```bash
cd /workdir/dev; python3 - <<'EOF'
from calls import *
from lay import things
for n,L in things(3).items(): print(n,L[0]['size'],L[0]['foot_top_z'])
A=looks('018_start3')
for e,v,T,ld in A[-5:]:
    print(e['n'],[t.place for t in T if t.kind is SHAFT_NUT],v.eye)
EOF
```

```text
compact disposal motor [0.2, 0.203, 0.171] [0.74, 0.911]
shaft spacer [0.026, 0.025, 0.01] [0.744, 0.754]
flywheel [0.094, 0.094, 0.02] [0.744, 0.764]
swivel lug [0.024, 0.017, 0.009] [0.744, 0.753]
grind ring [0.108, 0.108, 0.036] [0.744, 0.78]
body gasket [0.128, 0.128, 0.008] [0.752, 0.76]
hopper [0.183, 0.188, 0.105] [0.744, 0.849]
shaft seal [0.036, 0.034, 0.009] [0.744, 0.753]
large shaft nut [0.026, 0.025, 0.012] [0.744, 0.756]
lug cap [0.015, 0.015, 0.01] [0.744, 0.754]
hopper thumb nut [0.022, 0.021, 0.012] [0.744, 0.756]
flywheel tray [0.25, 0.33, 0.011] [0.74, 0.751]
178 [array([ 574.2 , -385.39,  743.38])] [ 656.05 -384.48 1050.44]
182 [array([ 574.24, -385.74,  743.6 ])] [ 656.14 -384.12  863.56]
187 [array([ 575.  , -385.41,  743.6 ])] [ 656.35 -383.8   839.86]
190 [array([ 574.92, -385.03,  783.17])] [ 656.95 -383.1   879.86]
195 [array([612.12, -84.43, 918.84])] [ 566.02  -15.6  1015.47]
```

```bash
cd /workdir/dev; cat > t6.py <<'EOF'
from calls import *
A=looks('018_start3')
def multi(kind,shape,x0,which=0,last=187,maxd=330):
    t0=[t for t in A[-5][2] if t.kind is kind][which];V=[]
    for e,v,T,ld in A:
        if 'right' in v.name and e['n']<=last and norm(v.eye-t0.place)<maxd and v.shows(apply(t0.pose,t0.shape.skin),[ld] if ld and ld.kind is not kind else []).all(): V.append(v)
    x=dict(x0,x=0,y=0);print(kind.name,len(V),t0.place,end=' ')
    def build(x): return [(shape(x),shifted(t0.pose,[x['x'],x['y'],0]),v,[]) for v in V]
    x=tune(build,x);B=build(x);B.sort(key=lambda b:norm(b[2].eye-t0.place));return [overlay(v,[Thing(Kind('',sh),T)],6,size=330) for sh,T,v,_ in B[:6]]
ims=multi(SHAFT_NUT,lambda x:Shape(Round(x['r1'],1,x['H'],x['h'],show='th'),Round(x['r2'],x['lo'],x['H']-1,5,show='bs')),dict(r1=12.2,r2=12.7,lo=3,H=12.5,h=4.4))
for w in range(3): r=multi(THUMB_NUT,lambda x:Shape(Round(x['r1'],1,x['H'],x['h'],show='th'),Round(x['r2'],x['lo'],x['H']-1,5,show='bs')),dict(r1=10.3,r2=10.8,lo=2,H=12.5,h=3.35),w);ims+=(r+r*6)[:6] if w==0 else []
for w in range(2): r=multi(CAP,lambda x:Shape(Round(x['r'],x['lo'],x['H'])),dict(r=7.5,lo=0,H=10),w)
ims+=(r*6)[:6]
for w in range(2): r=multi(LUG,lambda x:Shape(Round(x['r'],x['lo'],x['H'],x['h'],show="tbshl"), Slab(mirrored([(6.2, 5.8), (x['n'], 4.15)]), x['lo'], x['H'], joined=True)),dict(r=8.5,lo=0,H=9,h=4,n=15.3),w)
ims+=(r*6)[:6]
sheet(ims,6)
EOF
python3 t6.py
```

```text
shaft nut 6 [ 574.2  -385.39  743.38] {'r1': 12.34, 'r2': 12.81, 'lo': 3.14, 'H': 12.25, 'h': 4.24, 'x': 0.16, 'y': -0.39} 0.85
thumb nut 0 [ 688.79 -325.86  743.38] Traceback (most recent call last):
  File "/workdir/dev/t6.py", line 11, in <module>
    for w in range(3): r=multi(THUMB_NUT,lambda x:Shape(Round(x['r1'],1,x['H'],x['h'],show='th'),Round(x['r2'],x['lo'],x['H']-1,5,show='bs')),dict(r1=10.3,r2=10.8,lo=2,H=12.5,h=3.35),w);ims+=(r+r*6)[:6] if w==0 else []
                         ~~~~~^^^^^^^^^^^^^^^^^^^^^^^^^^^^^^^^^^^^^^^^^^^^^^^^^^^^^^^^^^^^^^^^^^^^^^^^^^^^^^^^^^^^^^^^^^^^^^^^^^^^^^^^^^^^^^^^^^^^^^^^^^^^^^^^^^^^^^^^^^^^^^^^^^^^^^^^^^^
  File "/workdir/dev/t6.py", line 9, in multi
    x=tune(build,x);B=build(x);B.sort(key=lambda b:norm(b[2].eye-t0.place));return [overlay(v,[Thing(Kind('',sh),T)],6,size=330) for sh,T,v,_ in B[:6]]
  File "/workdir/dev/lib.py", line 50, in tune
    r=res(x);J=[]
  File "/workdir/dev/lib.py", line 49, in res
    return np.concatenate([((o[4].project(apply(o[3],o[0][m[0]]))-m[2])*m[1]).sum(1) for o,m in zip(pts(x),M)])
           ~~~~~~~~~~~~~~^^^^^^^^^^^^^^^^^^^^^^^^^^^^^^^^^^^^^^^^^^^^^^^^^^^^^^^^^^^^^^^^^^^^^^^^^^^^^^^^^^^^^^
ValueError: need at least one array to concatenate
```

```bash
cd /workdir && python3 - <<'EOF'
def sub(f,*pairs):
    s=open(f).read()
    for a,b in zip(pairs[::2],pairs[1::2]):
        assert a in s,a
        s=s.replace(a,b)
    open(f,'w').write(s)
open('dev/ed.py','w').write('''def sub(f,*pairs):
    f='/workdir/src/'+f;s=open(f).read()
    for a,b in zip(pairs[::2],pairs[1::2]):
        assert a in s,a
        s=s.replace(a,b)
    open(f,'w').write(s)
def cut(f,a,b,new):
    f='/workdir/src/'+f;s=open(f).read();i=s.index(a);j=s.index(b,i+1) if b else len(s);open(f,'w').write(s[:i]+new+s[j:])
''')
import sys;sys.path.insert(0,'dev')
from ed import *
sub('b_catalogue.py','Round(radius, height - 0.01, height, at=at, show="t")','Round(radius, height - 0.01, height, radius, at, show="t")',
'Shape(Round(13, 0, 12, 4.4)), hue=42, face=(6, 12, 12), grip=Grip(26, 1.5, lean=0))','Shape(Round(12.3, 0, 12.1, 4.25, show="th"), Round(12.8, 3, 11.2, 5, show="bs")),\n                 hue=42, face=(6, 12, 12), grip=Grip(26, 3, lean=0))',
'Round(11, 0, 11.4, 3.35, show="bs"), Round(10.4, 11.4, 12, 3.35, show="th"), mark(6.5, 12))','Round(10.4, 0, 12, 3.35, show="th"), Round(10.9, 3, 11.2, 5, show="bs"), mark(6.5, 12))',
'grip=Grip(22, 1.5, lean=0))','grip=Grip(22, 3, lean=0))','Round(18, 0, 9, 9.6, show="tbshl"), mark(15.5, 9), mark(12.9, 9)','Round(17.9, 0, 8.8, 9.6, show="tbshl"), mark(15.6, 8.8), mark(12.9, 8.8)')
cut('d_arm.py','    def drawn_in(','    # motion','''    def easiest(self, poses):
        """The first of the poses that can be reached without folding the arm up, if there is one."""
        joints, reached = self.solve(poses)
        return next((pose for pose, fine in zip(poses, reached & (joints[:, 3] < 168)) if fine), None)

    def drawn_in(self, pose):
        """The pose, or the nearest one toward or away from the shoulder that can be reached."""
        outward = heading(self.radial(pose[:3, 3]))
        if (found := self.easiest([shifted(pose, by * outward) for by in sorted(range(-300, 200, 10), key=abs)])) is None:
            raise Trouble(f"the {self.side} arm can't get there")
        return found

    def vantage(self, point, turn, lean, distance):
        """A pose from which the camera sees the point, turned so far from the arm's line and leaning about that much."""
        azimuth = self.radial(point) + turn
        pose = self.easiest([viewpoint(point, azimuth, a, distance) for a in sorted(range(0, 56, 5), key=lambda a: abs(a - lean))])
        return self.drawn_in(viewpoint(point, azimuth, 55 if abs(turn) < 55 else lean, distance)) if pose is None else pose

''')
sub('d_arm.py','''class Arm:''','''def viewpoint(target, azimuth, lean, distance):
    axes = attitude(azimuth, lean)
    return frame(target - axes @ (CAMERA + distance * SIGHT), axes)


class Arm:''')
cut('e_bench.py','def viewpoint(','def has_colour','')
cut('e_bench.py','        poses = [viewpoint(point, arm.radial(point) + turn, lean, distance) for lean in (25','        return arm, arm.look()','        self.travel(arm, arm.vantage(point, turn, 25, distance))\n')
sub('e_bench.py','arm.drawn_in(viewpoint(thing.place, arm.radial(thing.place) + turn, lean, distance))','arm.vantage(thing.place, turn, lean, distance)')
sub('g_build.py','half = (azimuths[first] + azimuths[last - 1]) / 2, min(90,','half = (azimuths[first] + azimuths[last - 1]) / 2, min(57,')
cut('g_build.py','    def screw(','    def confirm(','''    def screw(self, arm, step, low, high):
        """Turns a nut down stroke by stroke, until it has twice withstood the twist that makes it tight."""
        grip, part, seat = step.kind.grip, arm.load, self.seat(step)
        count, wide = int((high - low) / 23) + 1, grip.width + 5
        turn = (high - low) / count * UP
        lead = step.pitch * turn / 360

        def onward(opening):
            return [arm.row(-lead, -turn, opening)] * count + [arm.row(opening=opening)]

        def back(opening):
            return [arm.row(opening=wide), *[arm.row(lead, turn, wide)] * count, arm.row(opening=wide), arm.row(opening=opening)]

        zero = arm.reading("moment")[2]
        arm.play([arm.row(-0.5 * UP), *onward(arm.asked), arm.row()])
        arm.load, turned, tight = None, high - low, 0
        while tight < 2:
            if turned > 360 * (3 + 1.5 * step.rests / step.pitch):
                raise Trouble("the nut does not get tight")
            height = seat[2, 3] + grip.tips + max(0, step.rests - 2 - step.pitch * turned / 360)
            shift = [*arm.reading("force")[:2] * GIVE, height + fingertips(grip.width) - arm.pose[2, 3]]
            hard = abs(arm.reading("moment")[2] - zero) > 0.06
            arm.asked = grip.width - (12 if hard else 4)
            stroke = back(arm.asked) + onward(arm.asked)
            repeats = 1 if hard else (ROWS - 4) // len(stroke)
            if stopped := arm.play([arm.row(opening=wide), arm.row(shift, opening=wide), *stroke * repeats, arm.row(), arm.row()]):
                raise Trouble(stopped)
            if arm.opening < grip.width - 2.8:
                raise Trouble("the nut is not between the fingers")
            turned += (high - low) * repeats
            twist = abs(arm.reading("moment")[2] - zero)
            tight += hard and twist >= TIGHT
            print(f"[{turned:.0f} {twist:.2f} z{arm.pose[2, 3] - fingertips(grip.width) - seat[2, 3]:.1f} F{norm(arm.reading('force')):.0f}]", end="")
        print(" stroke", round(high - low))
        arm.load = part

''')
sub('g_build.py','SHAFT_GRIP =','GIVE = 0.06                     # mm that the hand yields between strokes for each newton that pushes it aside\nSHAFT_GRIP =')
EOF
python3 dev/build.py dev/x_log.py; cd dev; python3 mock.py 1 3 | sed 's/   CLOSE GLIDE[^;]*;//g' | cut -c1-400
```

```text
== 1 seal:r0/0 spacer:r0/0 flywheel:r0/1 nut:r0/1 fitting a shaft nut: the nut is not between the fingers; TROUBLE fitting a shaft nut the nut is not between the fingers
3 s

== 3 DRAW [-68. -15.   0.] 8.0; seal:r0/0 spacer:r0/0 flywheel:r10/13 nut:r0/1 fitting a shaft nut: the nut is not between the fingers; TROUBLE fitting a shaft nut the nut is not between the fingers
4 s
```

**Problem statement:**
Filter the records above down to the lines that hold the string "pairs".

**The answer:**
def sub(f,*pairs):
    for a,b in zip(pairs[::2],pairs[1::2]):
open('dev/ed.py','w').write('''def sub(f,*pairs):
    for a,b in zip(pairs[::2],pairs[1::2]):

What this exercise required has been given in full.